Pomodo
HomeTeknologiBisnisSainsFinansial

Alibaba Kejar Pertumbuhan AI Cloud di Tengah Tantangan dan Persaingan Ketat

Teknologi
Kecerdasan Buatan
artificial-intelligence (6mo ago) artificial-intelligence (6mo ago)
03 Sep 2025
153 dibaca
2 menit
Alibaba Kejar Pertumbuhan AI Cloud di Tengah Tantangan dan Persaingan Ketat

Rangkuman 15 Detik

Alibaba Cloud mengalami pertumbuhan pesat berkat investasi dalam AI dan infrastruktur.
Microsoft dan Amazon merupakan pesaing utama yang memiliki keunggulan dalam skala dan inovasi.
Tantangan dalam mempertahankan pertumbuhan termasuk kontrol biaya dan persaingan harga yang ketat.
Alibaba mencatat pertumbuhan pesat di segmen Cloud Intelligence dengan peningkatan pendapatan sebesar 26% secara tahunan mencapai RMB 33,4 miliar atau sekitar 4,66 miliar dolar AS pada kuartal pertama tahun fiskal 2026. Produk berbasis AI generatif mengalami lonjakan pendapatan triple-digit untuk delapan kuartal berturut-turut, menunjukkan permintaan kuat akan solusi berbasis AI dan cloud. Perusahaan berencana menginvestasikan RMB 380 miliar atau 52 miliar dolar selama tiga tahun ke depan untuk memperkuat infrastruktur AI, membangun pusat data baru, serta mengembangkan chip inference milik sendiri. Langkah ini bertujuan mengurangi ketergantungan pada pemasok dari Amerika Serikat dan memperkuat kemampuan teknologi internal.
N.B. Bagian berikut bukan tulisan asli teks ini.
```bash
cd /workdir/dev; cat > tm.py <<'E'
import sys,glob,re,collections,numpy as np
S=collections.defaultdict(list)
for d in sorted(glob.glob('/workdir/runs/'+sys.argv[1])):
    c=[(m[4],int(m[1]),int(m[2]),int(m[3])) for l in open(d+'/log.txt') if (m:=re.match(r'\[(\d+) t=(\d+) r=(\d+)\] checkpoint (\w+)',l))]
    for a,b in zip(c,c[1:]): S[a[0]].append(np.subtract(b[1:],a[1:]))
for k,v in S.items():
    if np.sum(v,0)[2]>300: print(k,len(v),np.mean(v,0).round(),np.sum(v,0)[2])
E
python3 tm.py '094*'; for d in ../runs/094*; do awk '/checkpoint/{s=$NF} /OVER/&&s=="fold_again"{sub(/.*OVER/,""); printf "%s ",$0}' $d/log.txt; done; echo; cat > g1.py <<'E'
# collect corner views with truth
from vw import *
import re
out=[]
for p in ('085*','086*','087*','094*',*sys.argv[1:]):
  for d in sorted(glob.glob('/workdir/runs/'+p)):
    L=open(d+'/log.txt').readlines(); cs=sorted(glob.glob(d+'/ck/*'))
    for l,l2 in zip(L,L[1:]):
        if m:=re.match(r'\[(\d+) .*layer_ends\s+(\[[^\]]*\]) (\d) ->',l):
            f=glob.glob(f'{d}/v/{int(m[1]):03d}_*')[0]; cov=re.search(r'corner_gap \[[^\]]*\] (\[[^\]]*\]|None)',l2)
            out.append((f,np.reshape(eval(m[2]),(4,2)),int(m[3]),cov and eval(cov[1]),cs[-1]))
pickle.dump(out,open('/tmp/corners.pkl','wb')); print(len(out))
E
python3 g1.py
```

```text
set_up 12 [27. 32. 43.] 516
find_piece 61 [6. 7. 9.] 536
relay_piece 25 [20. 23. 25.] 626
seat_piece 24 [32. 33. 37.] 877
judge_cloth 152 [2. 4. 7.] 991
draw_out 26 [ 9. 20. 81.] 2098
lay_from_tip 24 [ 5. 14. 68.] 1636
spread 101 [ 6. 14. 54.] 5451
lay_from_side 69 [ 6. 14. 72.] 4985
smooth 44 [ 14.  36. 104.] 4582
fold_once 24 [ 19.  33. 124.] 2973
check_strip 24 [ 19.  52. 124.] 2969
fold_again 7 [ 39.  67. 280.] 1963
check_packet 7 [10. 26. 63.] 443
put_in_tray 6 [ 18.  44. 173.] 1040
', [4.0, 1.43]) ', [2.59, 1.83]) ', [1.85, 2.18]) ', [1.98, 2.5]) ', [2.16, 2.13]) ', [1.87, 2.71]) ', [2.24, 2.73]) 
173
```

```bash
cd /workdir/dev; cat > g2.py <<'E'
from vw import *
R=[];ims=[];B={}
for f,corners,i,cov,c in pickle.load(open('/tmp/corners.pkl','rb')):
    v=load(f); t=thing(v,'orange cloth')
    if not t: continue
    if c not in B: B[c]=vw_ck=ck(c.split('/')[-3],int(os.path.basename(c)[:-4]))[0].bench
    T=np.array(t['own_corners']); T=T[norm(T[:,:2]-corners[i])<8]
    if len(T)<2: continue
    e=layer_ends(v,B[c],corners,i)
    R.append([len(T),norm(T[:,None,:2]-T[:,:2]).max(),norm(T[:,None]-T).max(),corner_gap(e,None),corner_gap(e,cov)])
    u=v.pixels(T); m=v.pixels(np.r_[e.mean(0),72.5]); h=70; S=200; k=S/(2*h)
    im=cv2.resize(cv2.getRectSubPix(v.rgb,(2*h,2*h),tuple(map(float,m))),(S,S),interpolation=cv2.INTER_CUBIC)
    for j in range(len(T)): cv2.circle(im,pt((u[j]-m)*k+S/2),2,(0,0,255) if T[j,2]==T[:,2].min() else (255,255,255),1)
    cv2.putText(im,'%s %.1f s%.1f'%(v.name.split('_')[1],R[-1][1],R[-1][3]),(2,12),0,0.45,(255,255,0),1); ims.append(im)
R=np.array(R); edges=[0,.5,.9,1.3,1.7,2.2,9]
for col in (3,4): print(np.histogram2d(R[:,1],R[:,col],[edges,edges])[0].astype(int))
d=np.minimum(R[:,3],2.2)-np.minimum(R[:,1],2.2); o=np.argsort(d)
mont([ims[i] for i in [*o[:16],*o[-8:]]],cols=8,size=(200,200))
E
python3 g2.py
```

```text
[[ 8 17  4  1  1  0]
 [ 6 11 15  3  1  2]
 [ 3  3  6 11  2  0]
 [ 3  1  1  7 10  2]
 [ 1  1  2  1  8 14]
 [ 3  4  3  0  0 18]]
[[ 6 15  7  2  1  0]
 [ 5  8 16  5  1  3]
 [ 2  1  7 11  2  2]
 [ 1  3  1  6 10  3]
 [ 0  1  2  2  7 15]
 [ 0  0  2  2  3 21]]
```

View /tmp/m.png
Alibaba mengeluarkan belanja modal sebesar RMB 38,7 miliar pada kuartal terakhir, sehingga total investasi AI dan cloud melewati RMB 100 miliar dalam setahun. Kemitraan strategis seperti dengan SAP juga membantu menguatkan potensi pertumbuhan produk AI dan cloud Alibaba di pasar global. Namun, investasi besar ini menimbulkan tantangan seperti tekanan pada arus kas, kompleksitas operasional, serta risiko gangguan integrasi sistem lama dan kemungkinan cepat usangnya teknologi. Selain itu, persaingan ketat dari Microsoft dan Amazon yang memotong harga menyulitkan Alibaba mempertahankan margin keuntungan tinggi. Microsoft dan Amazon masih memimpin pasar cloud dan AI dengan keunggulan skala, investasi, dan integrasi produk yang lebih dalam. Microsoft membukukan pertumbuhan 39% dan pendapatan 75 miliar dolar, sementara Amazon dengan AWS memperkuat ekspansinya terutama di Asia Pasifik, membuat persaingan di segmen cloud AI semakin ketat untuk Alibaba.

Analisis Ahli

Mary Meeker (venture capitalist dan analis teknologi)
Investasi besar dalam AI dan cloud menunjukkan Alibaba serius mengejar pengembangan berbasis teknologi terbaru, tapi mereka harus hati-hati dalam mengelola eksekusi agar tidak kehilangan momentum di pasar global yang sangat kompetitif.
Ben Thompson (analis teknologi)
Kemampuan Alibaba untuk menggabungkan layanan cloud dengan ekosistem bisnis lokal adalah keunggulan utama mereka, tetapi secara global Microsoft dan Amazon punya keunggulan skalabilitas yang sulit disaingi dalam waktu dekat.